The actual picture of unemployment is yet not clear due to the ongoing ban on layoffs as a measure against the pandemic. Recent surveys show that the public does not believe in the officially announced inflation and unemployment figures. The government, on the one hand, says that the melting foreign exchange reserve is not a major problem, and on the other hand, it pays a heavy costs to keep the value of the dollar under a few cents below 7 Turkish Liras, a self-claimed psychological threshold.

How all these affect voting potential?

The economic outline reveals new fault lines between the sections that Erdoğan and the AKP administration want to favor, and the small and medium-sized business owners and employees facing unemployment concerns, the sections that constitute the serious part of the vote base of the party.
Researches by pollster MetroPoll show that the votes of the AKP decreased from 33.9 percent at the end of February 2020 to 30.3 percent at the end of June (with the votes of the floating votes not being considered).
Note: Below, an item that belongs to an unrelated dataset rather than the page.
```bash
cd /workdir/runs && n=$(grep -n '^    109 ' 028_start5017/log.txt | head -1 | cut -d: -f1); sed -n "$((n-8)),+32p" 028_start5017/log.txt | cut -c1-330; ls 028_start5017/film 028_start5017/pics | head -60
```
Even though not significant, an upward move is being observed in votes for the main opposition Republican People’s Party (CHP), the Democracy and Progress Party (Deva), and the Future Party and a downward one in the AKP’s election ally Nationalists Movement Party (MHP) votes. The survey for the end of July, which would show the Hagia Sophia effect, has not been announced yet. And it would be useful to wait for the surveys for August and late September to understand how permanent the Hagia Sophia effect is.